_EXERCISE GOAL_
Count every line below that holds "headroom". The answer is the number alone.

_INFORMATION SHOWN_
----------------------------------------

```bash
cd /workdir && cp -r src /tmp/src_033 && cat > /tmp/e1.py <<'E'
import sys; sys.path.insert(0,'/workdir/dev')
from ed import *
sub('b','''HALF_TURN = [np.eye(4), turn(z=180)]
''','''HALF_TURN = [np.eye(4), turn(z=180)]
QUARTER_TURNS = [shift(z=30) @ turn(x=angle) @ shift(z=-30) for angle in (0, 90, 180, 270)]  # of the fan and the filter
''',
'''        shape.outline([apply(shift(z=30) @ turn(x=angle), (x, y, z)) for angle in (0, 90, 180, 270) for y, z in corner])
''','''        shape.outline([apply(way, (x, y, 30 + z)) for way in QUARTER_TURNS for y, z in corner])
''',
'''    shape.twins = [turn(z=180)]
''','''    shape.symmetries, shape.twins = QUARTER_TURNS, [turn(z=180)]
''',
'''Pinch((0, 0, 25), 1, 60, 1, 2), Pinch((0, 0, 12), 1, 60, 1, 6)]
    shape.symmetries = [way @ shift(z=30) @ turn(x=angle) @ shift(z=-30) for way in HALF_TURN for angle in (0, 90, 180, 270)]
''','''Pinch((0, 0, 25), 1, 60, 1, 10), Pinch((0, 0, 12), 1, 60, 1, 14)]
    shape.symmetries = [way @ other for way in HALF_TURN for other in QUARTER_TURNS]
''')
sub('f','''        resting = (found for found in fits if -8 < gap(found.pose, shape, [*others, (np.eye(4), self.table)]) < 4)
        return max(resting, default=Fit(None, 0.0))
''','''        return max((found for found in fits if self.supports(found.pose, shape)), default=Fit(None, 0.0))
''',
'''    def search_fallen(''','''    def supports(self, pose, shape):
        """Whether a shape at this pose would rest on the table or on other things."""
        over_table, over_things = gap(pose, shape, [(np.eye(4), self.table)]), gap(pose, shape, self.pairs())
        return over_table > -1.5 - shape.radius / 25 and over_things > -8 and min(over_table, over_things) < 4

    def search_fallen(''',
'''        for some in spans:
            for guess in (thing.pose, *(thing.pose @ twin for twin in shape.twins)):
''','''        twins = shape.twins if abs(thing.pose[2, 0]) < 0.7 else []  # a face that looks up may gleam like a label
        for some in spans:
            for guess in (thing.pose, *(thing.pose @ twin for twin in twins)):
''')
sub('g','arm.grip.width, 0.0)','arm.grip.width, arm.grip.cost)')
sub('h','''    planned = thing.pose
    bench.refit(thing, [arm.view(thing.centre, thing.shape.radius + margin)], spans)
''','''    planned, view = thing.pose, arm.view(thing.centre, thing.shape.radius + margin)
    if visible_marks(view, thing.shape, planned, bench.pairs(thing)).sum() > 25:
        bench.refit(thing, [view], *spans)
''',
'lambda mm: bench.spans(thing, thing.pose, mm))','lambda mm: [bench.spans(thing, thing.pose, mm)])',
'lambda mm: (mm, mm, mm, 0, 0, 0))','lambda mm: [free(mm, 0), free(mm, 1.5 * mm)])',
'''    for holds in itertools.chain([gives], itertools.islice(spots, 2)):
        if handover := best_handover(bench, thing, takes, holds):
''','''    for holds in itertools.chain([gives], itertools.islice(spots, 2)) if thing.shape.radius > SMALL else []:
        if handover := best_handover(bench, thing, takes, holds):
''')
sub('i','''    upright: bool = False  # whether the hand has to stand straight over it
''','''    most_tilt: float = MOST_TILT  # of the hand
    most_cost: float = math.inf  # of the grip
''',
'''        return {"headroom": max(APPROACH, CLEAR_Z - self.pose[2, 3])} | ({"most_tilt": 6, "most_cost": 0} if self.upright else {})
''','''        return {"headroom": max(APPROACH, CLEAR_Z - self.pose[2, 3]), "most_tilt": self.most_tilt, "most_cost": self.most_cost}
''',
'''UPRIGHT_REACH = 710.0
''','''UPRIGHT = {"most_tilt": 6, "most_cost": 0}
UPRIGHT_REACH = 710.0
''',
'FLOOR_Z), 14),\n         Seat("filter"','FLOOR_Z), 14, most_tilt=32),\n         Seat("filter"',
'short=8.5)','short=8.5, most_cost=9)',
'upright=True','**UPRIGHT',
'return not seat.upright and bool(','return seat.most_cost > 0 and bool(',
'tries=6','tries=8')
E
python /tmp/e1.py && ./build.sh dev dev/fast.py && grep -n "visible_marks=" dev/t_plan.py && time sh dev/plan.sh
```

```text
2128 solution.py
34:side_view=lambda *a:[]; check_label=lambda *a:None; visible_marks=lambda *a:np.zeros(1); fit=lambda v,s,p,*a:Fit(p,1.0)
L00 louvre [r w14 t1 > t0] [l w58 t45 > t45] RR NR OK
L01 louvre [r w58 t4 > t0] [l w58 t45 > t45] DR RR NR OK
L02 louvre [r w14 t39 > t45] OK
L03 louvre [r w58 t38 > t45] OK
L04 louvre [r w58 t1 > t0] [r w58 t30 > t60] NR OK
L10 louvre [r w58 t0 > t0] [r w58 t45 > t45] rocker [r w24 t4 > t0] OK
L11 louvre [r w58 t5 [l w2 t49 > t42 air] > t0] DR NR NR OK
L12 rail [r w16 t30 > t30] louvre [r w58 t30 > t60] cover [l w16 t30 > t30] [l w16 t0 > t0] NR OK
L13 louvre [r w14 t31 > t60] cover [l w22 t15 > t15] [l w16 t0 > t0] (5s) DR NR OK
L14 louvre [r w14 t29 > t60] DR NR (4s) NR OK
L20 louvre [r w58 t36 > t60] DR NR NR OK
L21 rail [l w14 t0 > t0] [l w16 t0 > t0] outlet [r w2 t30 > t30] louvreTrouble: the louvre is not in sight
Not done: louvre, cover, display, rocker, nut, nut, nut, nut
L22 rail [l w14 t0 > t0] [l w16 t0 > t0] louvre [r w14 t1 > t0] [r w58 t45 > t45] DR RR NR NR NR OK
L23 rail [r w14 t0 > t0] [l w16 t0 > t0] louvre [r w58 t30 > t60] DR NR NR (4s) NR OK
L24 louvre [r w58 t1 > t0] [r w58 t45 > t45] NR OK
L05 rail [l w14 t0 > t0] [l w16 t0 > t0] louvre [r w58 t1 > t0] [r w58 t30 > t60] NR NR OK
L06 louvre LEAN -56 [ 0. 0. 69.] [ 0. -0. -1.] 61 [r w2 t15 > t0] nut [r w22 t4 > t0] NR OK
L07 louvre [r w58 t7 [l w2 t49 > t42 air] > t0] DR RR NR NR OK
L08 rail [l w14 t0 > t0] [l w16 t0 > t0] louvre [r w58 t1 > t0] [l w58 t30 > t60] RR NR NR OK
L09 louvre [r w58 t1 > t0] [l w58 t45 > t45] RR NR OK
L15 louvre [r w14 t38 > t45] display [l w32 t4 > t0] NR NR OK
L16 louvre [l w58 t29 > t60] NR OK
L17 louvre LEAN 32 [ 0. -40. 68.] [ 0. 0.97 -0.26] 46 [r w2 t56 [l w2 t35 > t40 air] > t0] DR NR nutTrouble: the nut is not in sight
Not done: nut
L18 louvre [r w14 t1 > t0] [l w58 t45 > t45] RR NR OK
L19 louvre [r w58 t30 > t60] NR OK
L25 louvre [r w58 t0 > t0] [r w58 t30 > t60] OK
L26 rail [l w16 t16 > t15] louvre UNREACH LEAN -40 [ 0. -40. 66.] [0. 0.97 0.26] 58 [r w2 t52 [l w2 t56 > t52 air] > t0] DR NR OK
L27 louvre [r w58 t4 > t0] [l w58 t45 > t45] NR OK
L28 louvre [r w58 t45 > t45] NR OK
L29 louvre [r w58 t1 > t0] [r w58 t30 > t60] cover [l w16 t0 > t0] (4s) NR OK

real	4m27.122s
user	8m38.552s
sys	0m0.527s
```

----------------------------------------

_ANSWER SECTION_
2